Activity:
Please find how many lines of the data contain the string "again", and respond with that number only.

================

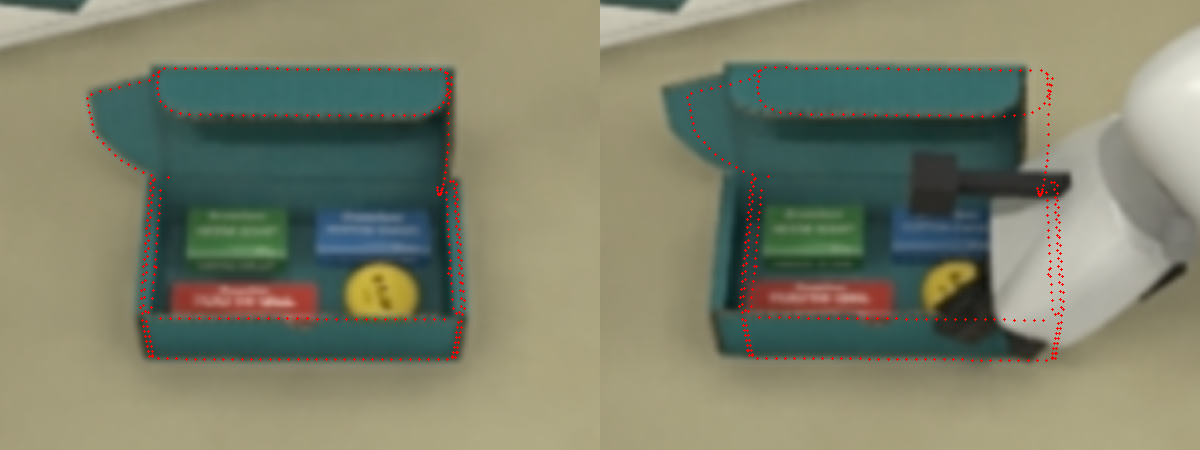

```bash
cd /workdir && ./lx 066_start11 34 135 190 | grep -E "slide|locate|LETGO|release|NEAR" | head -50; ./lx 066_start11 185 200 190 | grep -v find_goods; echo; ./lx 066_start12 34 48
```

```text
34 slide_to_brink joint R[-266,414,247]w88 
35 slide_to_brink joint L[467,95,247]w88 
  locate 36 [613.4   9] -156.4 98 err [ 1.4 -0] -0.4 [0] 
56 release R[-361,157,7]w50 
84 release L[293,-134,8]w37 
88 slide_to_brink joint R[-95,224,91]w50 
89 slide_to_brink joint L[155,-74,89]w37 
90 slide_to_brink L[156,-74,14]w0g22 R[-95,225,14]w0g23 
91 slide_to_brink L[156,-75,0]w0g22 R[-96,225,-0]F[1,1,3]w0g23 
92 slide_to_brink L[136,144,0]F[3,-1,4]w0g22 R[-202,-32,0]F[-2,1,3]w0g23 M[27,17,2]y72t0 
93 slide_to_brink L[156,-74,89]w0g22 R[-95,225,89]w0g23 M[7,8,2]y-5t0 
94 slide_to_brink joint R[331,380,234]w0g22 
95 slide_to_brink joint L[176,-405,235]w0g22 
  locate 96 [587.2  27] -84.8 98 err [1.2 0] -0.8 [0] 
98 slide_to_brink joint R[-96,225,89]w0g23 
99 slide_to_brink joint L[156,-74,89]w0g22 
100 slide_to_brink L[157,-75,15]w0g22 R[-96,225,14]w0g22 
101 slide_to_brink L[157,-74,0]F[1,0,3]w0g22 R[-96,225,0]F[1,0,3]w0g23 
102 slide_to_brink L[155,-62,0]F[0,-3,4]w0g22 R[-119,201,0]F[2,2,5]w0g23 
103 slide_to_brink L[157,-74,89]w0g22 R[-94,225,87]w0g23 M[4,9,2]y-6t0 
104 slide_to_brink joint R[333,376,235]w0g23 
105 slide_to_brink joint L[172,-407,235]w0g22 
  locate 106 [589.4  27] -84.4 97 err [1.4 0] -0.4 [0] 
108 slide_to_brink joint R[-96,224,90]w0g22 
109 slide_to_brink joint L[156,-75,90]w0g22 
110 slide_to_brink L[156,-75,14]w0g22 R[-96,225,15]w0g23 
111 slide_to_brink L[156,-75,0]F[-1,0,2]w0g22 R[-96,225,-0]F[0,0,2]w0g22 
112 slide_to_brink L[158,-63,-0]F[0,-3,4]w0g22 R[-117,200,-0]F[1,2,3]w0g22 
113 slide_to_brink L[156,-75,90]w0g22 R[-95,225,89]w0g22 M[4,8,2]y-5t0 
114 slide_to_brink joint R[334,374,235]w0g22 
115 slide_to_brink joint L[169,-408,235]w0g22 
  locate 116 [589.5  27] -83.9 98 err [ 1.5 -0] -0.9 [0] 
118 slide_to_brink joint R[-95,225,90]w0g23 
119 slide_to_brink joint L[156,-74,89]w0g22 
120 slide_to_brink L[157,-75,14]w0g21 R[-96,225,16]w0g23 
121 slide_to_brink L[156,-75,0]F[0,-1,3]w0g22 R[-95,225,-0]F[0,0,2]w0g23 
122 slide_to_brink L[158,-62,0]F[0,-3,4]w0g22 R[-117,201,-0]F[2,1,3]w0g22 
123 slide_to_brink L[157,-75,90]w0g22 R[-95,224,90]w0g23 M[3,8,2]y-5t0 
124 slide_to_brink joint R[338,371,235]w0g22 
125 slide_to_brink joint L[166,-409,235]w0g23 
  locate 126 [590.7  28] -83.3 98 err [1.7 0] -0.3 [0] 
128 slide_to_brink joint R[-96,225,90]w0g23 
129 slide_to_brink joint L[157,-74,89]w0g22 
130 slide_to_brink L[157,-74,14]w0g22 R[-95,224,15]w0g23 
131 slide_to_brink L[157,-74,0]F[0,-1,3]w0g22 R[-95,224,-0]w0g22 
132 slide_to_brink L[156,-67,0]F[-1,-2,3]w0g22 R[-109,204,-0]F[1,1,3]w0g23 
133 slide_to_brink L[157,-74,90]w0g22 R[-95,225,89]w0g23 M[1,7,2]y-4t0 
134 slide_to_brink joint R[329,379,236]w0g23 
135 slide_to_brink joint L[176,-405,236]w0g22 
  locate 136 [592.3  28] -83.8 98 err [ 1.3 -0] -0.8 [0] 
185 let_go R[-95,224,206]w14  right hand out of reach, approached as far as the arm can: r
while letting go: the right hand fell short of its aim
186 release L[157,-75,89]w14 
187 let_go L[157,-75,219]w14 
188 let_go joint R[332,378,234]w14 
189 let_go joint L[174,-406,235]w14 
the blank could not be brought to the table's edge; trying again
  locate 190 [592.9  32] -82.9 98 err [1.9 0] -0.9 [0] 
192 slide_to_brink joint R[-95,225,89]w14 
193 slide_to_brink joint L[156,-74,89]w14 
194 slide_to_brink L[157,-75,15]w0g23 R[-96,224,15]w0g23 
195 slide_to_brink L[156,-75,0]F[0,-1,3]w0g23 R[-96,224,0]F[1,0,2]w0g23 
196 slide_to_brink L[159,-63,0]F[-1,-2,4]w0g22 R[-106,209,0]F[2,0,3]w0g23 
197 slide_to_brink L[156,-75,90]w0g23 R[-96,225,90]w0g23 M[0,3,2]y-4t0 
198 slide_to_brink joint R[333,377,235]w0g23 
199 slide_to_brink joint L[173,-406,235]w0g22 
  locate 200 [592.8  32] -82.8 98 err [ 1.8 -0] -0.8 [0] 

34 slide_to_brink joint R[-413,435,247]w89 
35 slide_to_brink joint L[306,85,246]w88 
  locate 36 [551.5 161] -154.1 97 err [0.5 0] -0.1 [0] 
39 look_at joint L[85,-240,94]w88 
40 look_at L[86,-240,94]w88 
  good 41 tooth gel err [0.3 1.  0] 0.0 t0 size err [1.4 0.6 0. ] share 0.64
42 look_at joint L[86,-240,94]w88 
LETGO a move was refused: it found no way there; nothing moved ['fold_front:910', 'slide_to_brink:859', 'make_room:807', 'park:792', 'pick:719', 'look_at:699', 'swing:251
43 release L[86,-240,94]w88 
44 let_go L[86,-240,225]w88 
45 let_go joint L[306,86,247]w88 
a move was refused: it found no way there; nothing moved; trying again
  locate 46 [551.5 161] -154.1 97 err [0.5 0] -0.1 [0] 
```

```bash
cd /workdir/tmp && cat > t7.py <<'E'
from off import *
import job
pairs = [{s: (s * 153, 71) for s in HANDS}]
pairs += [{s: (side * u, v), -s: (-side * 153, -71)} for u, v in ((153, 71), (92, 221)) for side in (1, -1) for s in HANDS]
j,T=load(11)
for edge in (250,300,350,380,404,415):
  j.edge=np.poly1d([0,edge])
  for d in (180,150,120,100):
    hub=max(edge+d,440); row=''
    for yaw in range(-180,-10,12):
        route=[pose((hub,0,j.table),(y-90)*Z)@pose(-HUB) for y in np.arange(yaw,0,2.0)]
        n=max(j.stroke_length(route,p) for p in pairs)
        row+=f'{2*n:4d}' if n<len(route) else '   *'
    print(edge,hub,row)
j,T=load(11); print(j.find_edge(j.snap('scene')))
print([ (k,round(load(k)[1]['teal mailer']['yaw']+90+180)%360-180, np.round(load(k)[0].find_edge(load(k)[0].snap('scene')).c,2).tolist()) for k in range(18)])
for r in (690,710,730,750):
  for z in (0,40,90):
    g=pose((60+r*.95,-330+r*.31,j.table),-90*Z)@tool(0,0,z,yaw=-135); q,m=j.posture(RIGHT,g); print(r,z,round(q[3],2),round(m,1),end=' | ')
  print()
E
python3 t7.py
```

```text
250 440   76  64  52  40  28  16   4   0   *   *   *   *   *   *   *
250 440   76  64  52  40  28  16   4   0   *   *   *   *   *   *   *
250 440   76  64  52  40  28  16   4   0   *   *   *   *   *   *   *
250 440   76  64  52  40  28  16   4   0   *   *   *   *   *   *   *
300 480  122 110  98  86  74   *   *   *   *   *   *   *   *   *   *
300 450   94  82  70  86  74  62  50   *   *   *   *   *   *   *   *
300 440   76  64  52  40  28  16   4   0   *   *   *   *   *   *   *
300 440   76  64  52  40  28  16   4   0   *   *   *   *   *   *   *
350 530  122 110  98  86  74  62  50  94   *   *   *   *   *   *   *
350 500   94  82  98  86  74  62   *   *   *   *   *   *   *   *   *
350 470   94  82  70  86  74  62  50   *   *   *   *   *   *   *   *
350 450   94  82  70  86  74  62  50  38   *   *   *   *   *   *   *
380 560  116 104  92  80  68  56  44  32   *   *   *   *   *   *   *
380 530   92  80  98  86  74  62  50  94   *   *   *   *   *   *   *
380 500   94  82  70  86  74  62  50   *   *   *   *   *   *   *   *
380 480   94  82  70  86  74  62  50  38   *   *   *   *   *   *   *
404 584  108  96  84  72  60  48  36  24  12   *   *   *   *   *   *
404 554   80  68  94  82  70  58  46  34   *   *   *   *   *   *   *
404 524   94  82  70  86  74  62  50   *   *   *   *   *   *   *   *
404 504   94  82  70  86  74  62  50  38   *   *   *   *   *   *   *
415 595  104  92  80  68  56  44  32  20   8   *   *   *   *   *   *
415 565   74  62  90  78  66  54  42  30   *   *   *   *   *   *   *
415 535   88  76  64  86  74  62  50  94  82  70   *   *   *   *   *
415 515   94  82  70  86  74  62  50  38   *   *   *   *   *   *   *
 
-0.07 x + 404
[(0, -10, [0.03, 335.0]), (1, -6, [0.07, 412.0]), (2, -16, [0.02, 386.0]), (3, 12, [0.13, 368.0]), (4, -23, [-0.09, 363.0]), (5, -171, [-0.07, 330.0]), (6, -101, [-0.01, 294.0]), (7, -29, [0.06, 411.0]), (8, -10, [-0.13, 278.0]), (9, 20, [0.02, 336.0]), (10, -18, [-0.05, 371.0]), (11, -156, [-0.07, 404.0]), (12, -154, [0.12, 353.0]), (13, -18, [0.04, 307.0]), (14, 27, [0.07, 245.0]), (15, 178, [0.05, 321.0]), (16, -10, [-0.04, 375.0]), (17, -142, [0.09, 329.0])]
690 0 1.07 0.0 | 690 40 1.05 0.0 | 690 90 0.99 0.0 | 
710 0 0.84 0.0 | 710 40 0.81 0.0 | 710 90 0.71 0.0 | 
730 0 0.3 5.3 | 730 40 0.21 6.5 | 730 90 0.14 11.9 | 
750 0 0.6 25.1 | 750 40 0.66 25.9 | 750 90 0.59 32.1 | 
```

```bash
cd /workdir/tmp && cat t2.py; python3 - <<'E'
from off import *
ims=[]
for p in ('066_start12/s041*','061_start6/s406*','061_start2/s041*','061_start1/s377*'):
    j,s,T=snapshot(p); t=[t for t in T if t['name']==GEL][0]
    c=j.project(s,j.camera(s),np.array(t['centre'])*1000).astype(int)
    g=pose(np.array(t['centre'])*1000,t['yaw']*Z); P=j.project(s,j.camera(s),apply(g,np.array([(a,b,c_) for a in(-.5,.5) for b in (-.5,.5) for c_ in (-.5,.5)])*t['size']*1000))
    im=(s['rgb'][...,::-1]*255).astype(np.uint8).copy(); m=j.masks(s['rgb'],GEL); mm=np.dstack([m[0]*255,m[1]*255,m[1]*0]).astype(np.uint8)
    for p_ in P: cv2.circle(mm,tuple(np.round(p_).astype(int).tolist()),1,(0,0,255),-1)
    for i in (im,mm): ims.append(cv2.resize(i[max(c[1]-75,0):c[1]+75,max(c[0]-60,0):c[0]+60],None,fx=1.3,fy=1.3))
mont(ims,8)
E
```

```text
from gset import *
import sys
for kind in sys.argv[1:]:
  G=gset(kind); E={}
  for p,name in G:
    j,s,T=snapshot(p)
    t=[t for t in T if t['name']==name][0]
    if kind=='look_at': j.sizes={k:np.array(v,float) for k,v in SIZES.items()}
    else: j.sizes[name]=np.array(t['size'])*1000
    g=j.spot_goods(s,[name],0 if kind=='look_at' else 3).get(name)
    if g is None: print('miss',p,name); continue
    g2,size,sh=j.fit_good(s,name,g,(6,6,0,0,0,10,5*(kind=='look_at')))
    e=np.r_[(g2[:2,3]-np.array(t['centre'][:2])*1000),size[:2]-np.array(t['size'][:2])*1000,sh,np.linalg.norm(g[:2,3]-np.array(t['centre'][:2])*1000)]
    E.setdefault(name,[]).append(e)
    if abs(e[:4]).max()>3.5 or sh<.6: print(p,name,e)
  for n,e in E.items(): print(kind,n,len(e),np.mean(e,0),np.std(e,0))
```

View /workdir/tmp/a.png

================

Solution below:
2